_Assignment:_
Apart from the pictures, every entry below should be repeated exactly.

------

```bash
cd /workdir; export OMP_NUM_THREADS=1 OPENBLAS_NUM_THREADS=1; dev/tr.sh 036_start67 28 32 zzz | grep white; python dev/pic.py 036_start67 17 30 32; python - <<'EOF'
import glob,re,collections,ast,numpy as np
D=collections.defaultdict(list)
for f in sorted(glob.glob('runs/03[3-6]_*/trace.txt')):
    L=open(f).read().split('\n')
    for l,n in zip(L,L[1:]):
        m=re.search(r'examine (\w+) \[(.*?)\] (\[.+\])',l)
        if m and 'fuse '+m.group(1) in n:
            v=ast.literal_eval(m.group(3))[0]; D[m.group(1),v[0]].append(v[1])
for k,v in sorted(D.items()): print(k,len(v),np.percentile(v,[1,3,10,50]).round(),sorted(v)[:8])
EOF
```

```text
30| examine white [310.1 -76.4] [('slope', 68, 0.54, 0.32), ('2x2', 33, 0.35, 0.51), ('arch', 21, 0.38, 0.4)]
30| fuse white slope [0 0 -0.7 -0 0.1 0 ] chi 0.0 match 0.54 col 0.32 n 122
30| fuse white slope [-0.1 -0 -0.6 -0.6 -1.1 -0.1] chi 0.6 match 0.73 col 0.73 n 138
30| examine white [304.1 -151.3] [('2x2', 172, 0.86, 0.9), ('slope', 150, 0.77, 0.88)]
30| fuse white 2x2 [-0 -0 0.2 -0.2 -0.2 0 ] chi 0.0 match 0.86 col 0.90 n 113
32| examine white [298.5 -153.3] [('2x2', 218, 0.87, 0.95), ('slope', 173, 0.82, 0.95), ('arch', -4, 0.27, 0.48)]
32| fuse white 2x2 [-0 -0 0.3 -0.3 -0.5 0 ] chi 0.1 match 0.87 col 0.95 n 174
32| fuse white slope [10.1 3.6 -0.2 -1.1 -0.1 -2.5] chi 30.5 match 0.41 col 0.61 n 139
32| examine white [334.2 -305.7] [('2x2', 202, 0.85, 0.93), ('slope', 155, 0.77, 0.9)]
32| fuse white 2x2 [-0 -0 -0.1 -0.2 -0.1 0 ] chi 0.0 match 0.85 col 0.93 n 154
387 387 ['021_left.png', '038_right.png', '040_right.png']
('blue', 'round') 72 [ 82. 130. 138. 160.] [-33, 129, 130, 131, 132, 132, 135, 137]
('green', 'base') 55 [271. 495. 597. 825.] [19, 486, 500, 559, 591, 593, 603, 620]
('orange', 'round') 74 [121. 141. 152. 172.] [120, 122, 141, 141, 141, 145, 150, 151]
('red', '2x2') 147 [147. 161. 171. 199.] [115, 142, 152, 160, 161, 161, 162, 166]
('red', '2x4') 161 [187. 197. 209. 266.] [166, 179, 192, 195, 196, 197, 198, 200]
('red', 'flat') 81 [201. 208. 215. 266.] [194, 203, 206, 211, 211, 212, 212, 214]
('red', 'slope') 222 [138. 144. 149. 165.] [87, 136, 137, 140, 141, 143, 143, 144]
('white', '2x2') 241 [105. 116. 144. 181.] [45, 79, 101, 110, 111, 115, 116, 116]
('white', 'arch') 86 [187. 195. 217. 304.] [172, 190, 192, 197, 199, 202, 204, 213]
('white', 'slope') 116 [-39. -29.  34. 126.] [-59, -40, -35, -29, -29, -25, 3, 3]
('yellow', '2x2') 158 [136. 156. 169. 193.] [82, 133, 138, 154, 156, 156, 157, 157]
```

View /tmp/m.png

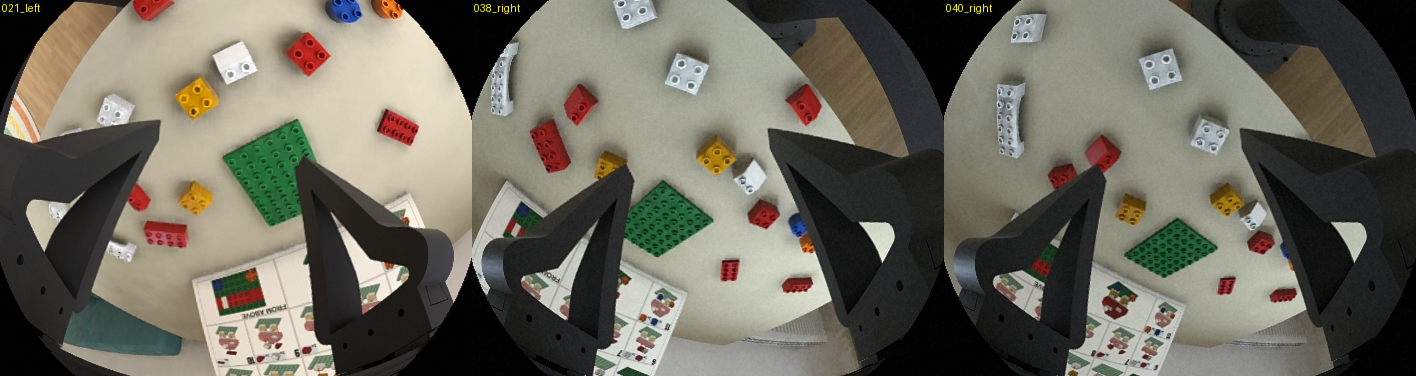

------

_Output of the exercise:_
```bash
cd /workdir; export OMP_NUM_THREADS=1 OPENBLAS_NUM_THREADS=1; dev/tr.sh 036_start67 28 32 zzz | grep white; python dev/pic.py 036_start67 17 30 32; python - <<'EOF'
import glob,re,collections,ast,numpy as np
D=collections.defaultdict(list)
for f in sorted(glob.glob('runs/03[3-6]_*/trace.txt')):
    L=open(f).read().split('\n')
    for l,n in zip(L,L[1:]):
        m=re.search(r'examine (\w+) \[(.*?)\] (\[.+\])',l)
        if m and 'fuse '+m.group(1) in n:
            v=ast.literal_eval(m.group(3))[0]; D[m.group(1),v[0]].append(v[1])
for k,v in sorted(D.items()): print(k,len(v),np.percentile(v,[1,3,10,50]).round(),sorted(v)[:8])
EOF
```

```text
30| examine white [310.1 -76.4] [('slope', 68, 0.54, 0.32), ('2x2', 33, 0.35, 0.51), ('arch', 21, 0.38, 0.4)]
30| fuse white slope [0 0 -0.7 -0 0.1 0 ] chi 0.0 match 0.54 col 0.32 n 122
30| fuse white slope [-0.1 -0 -0.6 -0.6 -1.1 -0.1] chi 0.6 match 0.73 col 0.73 n 138
30| examine white [304.1 -151.3] [('2x2', 172, 0.86, 0.9), ('slope', 150, 0.77, 0.88)]
30| fuse white 2x2 [-0 -0 0.2 -0.2 -0.2 0 ] chi 0.0 match 0.86 col 0.90 n 113
32| examine white [298.5 -153.3] [('2x2', 218, 0.87, 0.95), ('slope', 173, 0.82, 0.95), ('arch', -4, 0.27, 0.48)]
32| fuse white 2x2 [-0 -0 0.3 -0.3 -0.5 0 ] chi 0.1 match 0.87 col 0.95 n 174
32| fuse white slope [10.1 3.6 -0.2 -1.1 -0.1 -2.5] chi 30.5 match 0.41 col 0.61 n 139
32| examine white [334.2 -305.7] [('2x2', 202, 0.85, 0.93), ('slope', 155, 0.77, 0.9)]
32| fuse white 2x2 [-0 -0 -0.1 -0.2 -0.1 0 ] chi 0.0 match 0.85 col 0.93 n 154
387 387 ['021_left.png', '038_right.png', '040_right.png']
('blue', 'round') 72 [ 82. 130. 138. 160.] [-33, 129, 130, 131, 132, 132, 135, 137]
('green', 'base') 55 [271. 495. 597. 825.] [19, 486, 500, 559, 591, 593, 603, 620]
('orange', 'round') 74 [121. 141. 152. 172.] [120, 122, 141, 141, 141, 145, 150, 151]
('red', '2x2') 147 [147. 161. 171. 199.] [115, 142, 152, 160, 161, 161, 162, 166]
('red', '2x4') 161 [187. 197. 209. 266.] [166, 179, 192, 195, 196, 197, 198, 200]
('red', 'flat') 81 [201. 208. 215. 266.] [194, 203, 206, 211, 211, 212, 212, 214]
('red', 'slope') 222 [138. 144. 149. 165.] [87, 136, 137, 140, 141, 143, 143, 144]
('white', '2x2') 241 [105. 116. 144. 181.] [45, 79, 101, 110, 111, 115, 116, 116]
('white', 'arch') 86 [187. 195. 217. 304.] [172, 190, 192, 197, 199, 202, 204, 213]
('white', 'slope') 116 [-39. -29.  34. 126.] [-59, -40, -35, -29, -29, -25, 3, 3]
('yellow', '2x2') 158 [136. 156. 169. 193.] [82, 133, 138, 154, 156, 156, 157, 157]
```

View /tmp/m.png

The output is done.